Welcome. I've noticed your "Prisoner bicycle" avatar around the message board, and your input always seems good. Hope you stick around and post more.

Anyway, I've got some questions for you all. As the title of this thread suggests, I am an INFP. My girlfriend is an ENFJ. Although we get on really well, there are inevitable problems from time-to-time. Could any ENFJ ladies - or other suitably knowledgeable folk - give me some advice?

I don't have any particular experience with ENFJs. I'll just give typical married-guy advice, based on where I see some obvious holes in your exposition or easy fixes for a given problem.

I am forgetful. She can tell me something three or four times and I won't remember. This is because, to me, it's unimportant. For example, she'll often tell me that she's going out with her friends on a certain day of the week; I inevitably forget and call her to see where she is on that day. She gets annoyed, somewhat justifaiably, since she is telling me the same thing over and over and yet I still forget. However, she can't understand that I don't mind if she goes out; if I ring her all she has to say is "I'm out this evening". I won't mind. I have other things to do!

How do I best negotiate this? I honestly cannot make myself remember what she tells me because it's so inconsequential that it doesn't even register to me.

Pretty much what the others have said. Women aren't going to like you blowing off dates of which they've repeatedly reminded you. It reeks of your showing disrespect or low regard, whether you deliberately mean it that way or not.

My wife and I have various calendar systems to organize our lives. But the most important calendar for me is a big glossy paper calendar hung on the wall in the living room, where we'll both see it a couple times a day at least. On that calendar I note only the most important items, the ones that absolutely must be remembered. I note the items in big pen scrawls that can be seen across the room. In particular, I note there any items that my wife wants me to remember. That performs two important functions: 1) It tells my wife that her dates are important to me, because they get included on the most important calendar in the house; and 2) it ensures that I actually do in fact remember the dates in question. :)

So here's an easy fix for you: Set up a calendar system in such an obvious and in-your-face way that you're assured of actually utilizing it: recording and seeing and remembering the dates that your girlfriend gives you. And then either record her dates or ask her to record them as they come up. Just the simple act of setting up the calendar and recording dates on it will help bring peace to the house by showing that you esteem her appointments enough to give them a place of honor in the house and keep them in front of you on a regular basis: It will address the "respect" issue.

I am messy, but in an "unconvential" way. In fact, I am very neat in general and like things to be "in their place". However, when I look for something, my method could be described as being "frantic". I tend to search for something, find it (in a drawer, for example) and then leave the draw open with everything strewn about and go off to use the thing I was so fervently searching for. This drives her crazy.

I don't have this problem myself. You sound more like my wife than me on this one. :)

Off the top of my head, I would explain to your girlfriend that she can string together and balance multiple ideas in her head at the same time (ENFJ use of Ni), but INFPs tend to focus on one idea (Fi). So INFPs tend to not want to interrupt our train of thought at key times. Presumably stopping and picking up things during a big search would interrupt your train of thought. So ask your girlfriend to give you a grace period of one hour (or something along that line) before she starts yelling at you to pick up stuff. That way you can maintain your train of thought, and then pick up things after you've found and utilized whatever you're looking for.
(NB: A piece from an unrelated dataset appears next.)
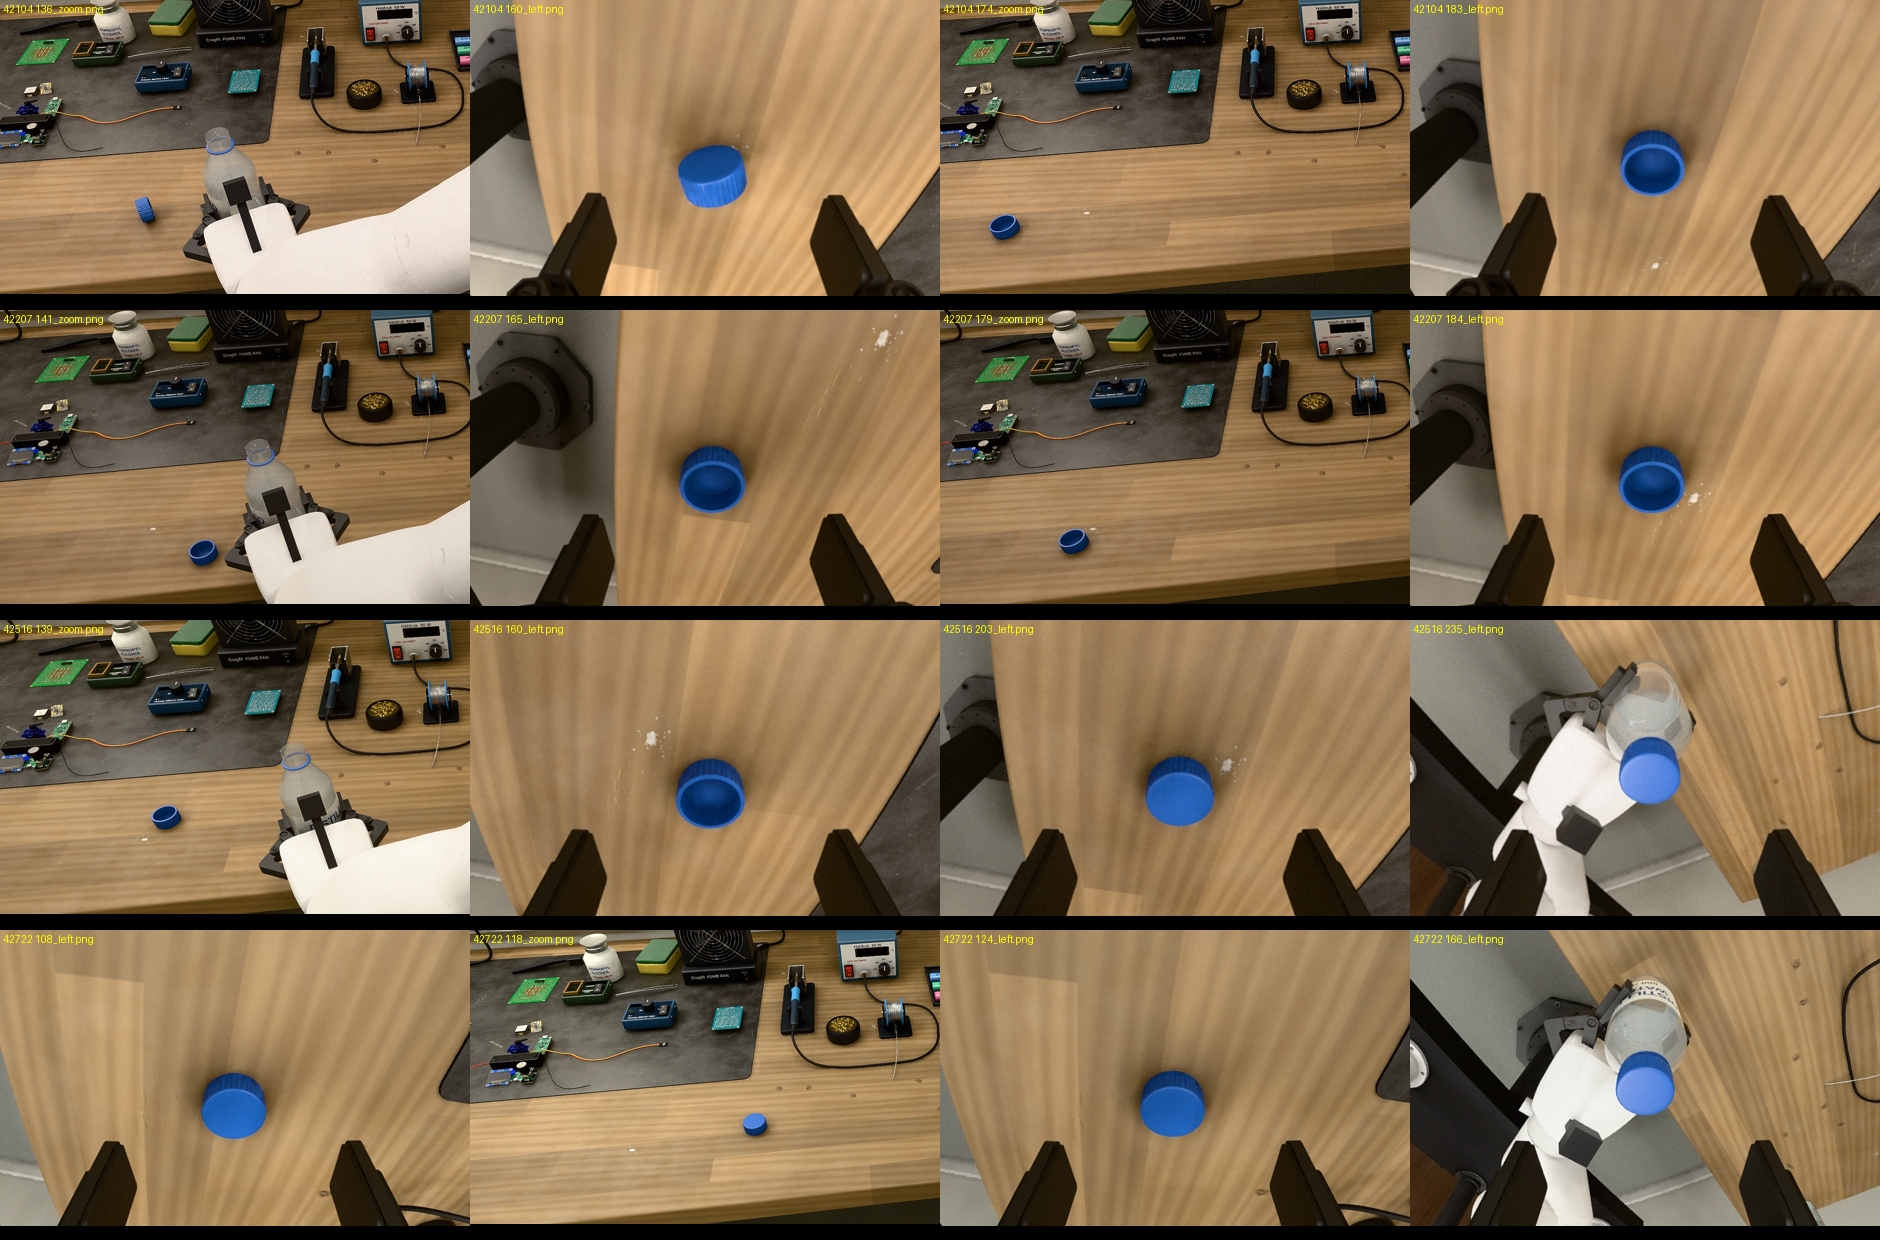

Personally, I just scatter scratch pads all around the house so that I can jot down notes, preserve trains of thought, and be otherwise be interruptible. That comes from my work habits, where I had to indulge lots of interruptions. So I'm not as single-minded as you or my wife with respect to trains of thoughts. I pick up and clean up after myself as I search. I even stop and do other chores as I go, noting down on scratch pads whatever other concurrent tasks (like a search) are still ongoing so that I won't forget them in the meantime.

So the idea of the 1-hour deadline isn't something I've used myself. But the idea is that if you show her a little respect for her concerns (i.e., honor the one-hour deadline for picking up), perhaps she'll show some respect for your search procedures. Again, it addresses the "respect" issue, though this time with more give-and-take.

She worries about everything. Her worries, however, seem trivial to me because they are so...banal? She doesn't believe I worry at all; in fact, she laments the fact that I seem so "laid-back". She's wrong, of course! My worries are almost always wide-ranging. For example, she'll be worrying about how much we should spend in the first week in the month just in case it impacts on our ability to pay the rent in the fourth week of the month! Or she'll worry about how actions now might affect her life in 5 years time (career, for example). On the other hand, I'm busy worrying about existential matters...What is truth, what is justice, what do I actually want from life, why is it structured in this way, why is everything back-to-front! I don't know how to reconcile this.

This is kind of a big one. If you can't respect how each other's minds work, you have troubles ahead.

I would say that first off you need to deal with the issue of emotional reactivity: Your girlfriend's an extrovert, and if she's worried about something then she's probably giving off signals of stress and anxiety. That's going to tend to get you worked up in turn (since INFPs have poor personal boundaries). IOW, due to emotional reactivity, you get upset in turn.

To address that, you need to set up some emotional boundaries. Just because she's upset about something doesn't mean you have to be upset too. Instead, just respect that she has her own concerns and ask what you can do to help her--i.e., move the discussion forward toward tangible ways to address the problem. And then if her solution doesn't involve a big sacrifice, you help her out. Or--If the solution does involve a big sacrifice, work on a compromise with her--give something to get something. Or--if there are no immediate or obvious solutions at all, then tell her that you're there for her whenever she needs help with it, and then forget about it. Boundaries = not having to share her worries. (And she doesn't have to share yours.)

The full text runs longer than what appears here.